Het klimaat is extreem in de Karakum woestijn waar de kassen te vinden zijn, met temperaturen die in de gortdroge zomers kunnen oplopen tot 45 graden Celsius en in de winter onder het vriespunt zakken. De foliekassen zijn daarom uitgerust met zowel flinke verwarming als koeling, deels pad-and-fan. Er is op basis van de licht- en temperatuurdata een anticyclisch teeltschema opgesteld, waarbij ze in de zomer zaaien en de gekoelde kassen eerst gebruiken. Er wordt geteeld op kokos en, uiteraard tot Jans vreugde, wordt er gewerkt met een buisrailsysteem. “We onderzoeken nu hoe we de automatisering kunnen verbeteren, met een nieuwe klimaatcomputer bijvoorbeeld. Dan kunnen we technieken zoals de warmtebuffers volop gebruiken en de ketel scherper aansturen”, vertelt hij. En die strategie is anders dan thuis: Turkmenistan heeft een van de grootste gasvoorraden ter wereld. “Aan gas is geen te kort en het is ook niet al te duur.”
Ook hangt er inmiddels een kleine proef LED-belichting. “We moeten gaan rekenen. In de winter is de lichtinstraling net op de grens van het toelaatbare om een volwassen teelt er doorheen te halen. We hebben al aanpassingen gedaan in de teelt om voldoende energie in de plant te houden, dus misschien biedt dit ruimte.”
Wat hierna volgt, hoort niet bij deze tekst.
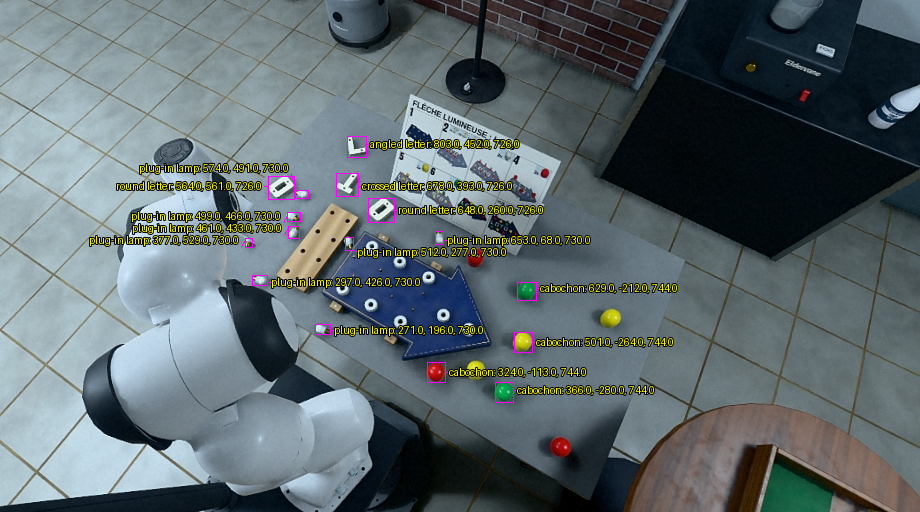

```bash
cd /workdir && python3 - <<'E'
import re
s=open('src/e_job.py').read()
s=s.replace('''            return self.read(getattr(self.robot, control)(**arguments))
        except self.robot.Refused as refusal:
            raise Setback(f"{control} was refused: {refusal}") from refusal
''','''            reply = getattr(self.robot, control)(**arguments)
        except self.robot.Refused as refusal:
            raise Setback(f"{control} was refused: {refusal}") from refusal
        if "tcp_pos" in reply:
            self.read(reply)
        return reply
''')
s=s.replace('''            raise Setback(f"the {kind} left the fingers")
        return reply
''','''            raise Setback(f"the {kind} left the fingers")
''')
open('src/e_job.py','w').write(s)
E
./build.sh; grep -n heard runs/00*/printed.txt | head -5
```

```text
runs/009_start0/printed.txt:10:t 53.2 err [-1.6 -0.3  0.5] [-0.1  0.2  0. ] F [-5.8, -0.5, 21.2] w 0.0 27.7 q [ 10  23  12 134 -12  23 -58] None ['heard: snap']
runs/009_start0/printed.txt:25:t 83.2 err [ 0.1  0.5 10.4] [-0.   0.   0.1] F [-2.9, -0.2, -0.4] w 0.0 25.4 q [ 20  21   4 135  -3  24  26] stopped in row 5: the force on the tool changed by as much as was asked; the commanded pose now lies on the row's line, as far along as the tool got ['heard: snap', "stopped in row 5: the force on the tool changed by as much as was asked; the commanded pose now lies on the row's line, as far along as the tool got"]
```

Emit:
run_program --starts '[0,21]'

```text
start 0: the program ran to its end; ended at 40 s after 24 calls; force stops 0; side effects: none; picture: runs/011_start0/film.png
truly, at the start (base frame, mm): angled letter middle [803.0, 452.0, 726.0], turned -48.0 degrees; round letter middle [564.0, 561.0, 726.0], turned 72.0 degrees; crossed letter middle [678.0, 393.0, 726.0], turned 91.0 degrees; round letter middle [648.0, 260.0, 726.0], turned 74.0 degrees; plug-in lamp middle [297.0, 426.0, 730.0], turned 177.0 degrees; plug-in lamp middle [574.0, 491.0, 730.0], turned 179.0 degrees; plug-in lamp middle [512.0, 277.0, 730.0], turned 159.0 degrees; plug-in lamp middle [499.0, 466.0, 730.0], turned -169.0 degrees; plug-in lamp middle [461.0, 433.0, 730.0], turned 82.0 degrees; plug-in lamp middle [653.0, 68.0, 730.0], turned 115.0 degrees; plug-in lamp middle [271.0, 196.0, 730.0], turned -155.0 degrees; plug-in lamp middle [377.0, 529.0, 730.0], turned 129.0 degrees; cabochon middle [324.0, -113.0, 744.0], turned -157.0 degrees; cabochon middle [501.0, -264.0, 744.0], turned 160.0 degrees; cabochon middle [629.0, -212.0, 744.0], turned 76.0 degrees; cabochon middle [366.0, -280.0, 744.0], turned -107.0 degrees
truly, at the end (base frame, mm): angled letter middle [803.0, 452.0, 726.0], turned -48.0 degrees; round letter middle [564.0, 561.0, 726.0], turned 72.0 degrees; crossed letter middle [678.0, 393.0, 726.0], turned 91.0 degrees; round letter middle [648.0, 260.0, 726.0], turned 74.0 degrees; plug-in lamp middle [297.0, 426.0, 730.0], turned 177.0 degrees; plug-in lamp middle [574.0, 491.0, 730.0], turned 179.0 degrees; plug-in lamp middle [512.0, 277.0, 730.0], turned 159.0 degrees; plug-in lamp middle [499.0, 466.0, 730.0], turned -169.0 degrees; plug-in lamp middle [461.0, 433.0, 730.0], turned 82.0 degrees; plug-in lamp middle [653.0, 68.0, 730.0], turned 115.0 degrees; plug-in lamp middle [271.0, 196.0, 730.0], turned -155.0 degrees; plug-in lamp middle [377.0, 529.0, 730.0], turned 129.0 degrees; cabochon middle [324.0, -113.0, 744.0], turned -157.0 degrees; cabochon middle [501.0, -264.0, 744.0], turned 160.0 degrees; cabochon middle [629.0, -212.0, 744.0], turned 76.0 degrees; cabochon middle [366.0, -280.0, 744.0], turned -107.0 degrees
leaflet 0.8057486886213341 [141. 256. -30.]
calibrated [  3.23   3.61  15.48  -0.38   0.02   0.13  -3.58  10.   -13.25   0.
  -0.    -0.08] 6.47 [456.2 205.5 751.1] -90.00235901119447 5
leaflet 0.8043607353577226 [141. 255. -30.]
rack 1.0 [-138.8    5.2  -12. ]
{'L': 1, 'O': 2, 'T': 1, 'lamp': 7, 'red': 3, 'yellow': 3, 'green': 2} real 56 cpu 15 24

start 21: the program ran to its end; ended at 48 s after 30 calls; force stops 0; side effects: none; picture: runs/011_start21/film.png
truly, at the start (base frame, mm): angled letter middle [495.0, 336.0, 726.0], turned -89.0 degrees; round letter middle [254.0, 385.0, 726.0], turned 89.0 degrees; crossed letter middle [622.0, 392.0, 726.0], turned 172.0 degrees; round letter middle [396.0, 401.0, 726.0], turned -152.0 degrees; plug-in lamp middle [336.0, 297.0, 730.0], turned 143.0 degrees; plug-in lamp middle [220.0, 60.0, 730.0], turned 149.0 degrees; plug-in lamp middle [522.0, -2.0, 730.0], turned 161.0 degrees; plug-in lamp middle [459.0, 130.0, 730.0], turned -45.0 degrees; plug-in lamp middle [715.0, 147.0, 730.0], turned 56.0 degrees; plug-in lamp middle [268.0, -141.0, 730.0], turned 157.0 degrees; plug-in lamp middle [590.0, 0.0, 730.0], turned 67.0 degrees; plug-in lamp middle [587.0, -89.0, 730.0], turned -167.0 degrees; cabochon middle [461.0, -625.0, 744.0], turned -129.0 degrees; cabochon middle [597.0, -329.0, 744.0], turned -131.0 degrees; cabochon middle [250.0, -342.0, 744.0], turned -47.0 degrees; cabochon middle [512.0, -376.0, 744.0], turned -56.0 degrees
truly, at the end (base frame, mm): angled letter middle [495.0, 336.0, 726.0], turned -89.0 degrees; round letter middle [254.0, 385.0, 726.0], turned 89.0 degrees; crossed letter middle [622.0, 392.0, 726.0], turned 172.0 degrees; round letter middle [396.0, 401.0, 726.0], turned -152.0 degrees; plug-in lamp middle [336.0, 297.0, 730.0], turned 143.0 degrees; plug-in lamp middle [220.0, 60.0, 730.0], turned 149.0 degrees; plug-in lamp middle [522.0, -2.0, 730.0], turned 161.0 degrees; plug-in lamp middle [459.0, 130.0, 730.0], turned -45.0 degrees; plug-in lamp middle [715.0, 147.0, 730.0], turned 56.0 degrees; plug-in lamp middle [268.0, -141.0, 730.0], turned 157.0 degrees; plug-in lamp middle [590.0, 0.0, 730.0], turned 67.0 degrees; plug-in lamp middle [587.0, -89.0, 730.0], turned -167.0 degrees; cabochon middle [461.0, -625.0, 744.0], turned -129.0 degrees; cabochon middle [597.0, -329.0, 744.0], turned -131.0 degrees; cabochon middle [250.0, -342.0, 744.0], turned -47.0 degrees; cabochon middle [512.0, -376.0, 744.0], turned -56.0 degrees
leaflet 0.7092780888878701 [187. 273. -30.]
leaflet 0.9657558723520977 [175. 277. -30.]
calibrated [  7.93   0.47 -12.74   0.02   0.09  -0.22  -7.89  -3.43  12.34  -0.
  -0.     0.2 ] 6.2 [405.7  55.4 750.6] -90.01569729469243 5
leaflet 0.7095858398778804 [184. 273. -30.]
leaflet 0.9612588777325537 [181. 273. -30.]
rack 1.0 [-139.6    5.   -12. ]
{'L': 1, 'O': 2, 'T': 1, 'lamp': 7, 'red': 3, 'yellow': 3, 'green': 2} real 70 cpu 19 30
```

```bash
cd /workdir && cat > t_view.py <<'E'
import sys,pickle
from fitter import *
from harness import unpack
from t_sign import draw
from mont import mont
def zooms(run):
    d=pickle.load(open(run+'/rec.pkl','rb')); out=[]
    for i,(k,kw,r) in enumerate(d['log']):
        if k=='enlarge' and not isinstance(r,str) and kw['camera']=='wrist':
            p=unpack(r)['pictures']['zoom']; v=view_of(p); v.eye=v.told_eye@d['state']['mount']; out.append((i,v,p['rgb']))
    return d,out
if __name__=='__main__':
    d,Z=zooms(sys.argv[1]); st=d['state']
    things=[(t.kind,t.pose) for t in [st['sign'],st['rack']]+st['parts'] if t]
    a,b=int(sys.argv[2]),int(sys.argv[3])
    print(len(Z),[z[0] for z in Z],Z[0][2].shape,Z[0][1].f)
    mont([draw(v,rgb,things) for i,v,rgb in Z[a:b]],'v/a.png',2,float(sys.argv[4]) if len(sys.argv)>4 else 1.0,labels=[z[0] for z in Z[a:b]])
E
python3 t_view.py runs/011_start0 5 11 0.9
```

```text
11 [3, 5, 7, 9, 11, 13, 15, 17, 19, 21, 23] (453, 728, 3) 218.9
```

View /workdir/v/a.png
Het teeltbedrijf is onderdeel van en groot conglomeraat en dat is bijzonder om te zien: in de groep zit ook een bandenbedrijf, een porseleinfabriek en een akkerbouwbedrijf van een paar 1000 hectare. “Alles wordt centraal geregeld en gemanaged”, vertelt Jan, en zijn voorbeeld verduidelijkt hoe anders dat is dan in Nederland. “Op het hoofdkantoor van de groep, gevestigd in de hoofdstad kunnen ze op een groot scherm meekijken in de kas 200 kilometer verderop. In alleen Blok A hangen al minstens 50 verschillende camera’s die non-stop uitzenden wat er in de kas gebeurt.” Het is een voorbeeld van de top-down cultuur in het bedrijf, en in het land.
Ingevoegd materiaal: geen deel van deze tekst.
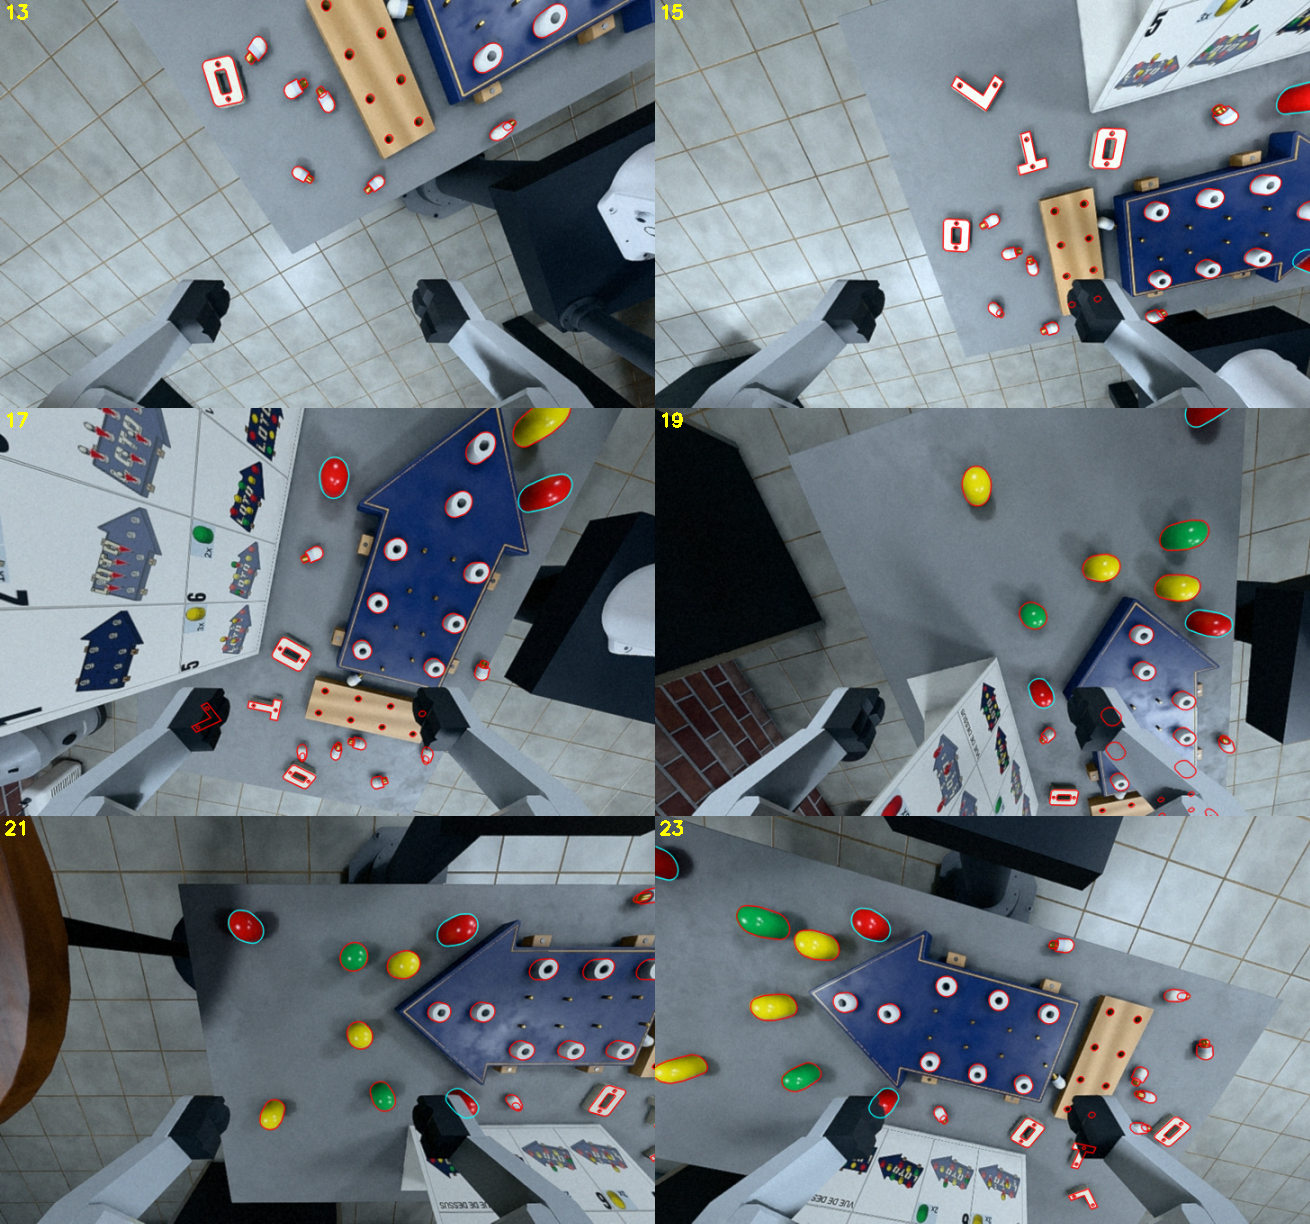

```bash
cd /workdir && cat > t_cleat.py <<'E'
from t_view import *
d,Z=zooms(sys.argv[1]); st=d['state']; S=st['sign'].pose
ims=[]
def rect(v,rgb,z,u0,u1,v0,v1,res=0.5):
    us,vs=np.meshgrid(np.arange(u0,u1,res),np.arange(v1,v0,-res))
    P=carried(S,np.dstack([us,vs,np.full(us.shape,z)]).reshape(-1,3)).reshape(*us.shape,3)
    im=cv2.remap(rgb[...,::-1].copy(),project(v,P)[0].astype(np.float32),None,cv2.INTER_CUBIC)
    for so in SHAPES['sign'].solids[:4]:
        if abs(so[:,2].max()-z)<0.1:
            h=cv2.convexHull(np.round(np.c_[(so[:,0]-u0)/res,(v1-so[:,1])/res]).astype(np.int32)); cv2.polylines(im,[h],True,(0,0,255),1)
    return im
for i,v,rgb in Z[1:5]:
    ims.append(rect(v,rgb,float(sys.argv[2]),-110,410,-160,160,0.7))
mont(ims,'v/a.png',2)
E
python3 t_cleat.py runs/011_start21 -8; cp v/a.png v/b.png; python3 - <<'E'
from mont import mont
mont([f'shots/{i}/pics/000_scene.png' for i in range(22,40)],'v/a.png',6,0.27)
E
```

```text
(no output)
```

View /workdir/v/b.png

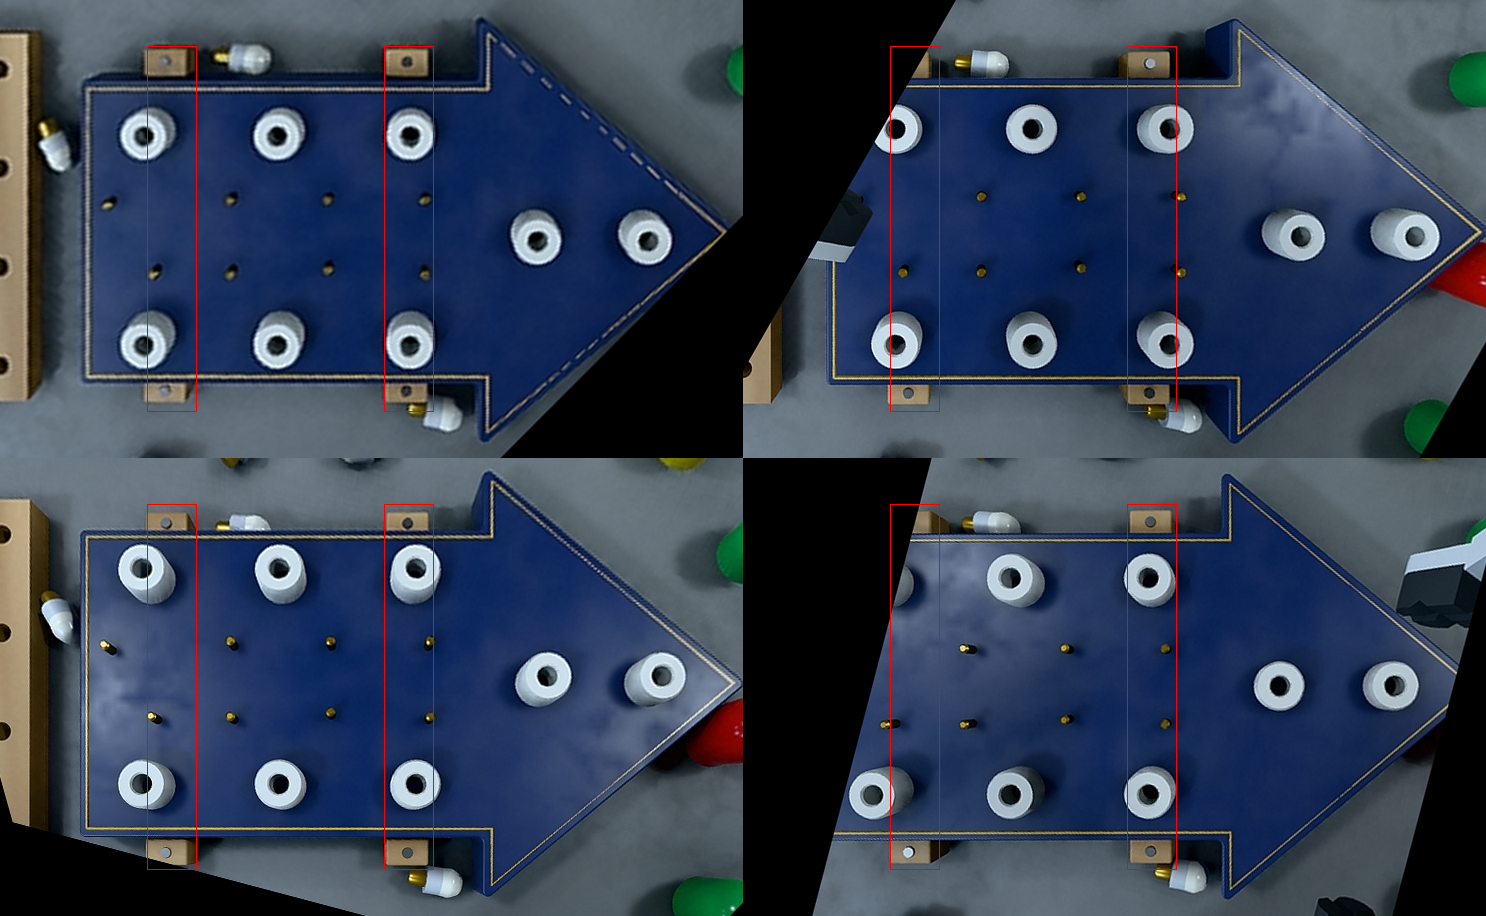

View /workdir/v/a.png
Ook op de kwekerij zelf is de organisatie strak. Er zijn facilitaire afdelingen voor inkoop, verkoop, financiën en personeel. Het is een uitgebreide organisatie: de mensen in het land wonen op afstand van de kwekerij en worden er dagelijks naartoe gebracht met bussen. Het management en de telers slapen op het bedrijf. Een eer die ook Jan ten deel viel, want in januari van dit jaar kon hij er eindelijk naartoe. Toevalligerwijs ook in de koudste weken die Turkmenistan in jaren gekend heeft. “De overcapaciteit van de verwarming kwam goed van pas”, vat hij samen. En niet alleen daarom was het een bijzondere reis. Turkmenistan kom je niet zomaar in – je moet uitgenodigd, gescreend en toegelaten worden - en er zijn plekken bezocht waar weinig Europeanen voet zetten. Dan zijn er nog de digitale beperkingen: door de beperking van het internet werkt Whatsapp bijvoorbeeld niet. “Het is een enorm gesloten land. Dat heeft ook invloed op de aanwezigheid van monteurs bijvoorbeeld, maar ook op de import van biologische bestrijding: dat mag simpelweg nog niet.”
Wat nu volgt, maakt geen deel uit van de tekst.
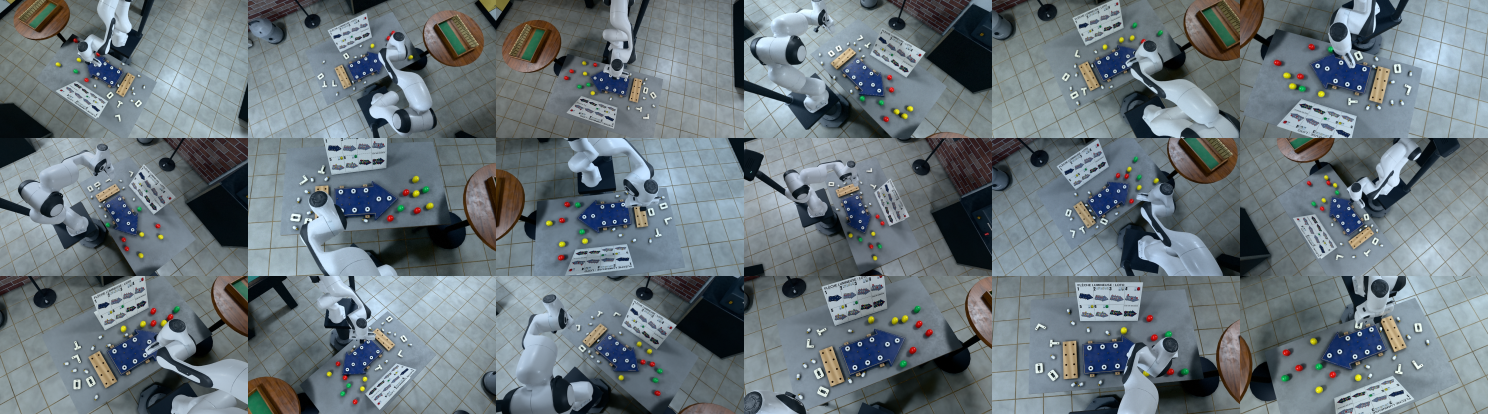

Sinds zijn bezoek is Jan zo mogelijk nog meer onder de indruk van de kwekerij. “De managers en de agronomisten zijn veel intelligente, jonge mensen. Ze zijn verplicht Engels te leren want ze zien grote mogelijkheden om verder te groeien.” In Turkmenistan staat zo’n 600 hectare kas, schat hij. “Dit bedrijf heeft de potentie en het plan om door te groeien naar meer dan 200 hectare. Het product gaat nu al onder hun eigen Mahmal Agroproduct merk naar Kazachstan, Oezbekistan, Rusland en het Midden-Oosten. Ze zijn inmiddels als eerste bedrijf van het land GlobalGAP gecertificeerd en ze breiden de export verder uit. We proberen ze te behoeden niet te grote stappen te nemen, want ook hier is stabiliteit belangrijk. Maar ze zijn enorm gretig om te ontwikkelen, te leren en te groeien.”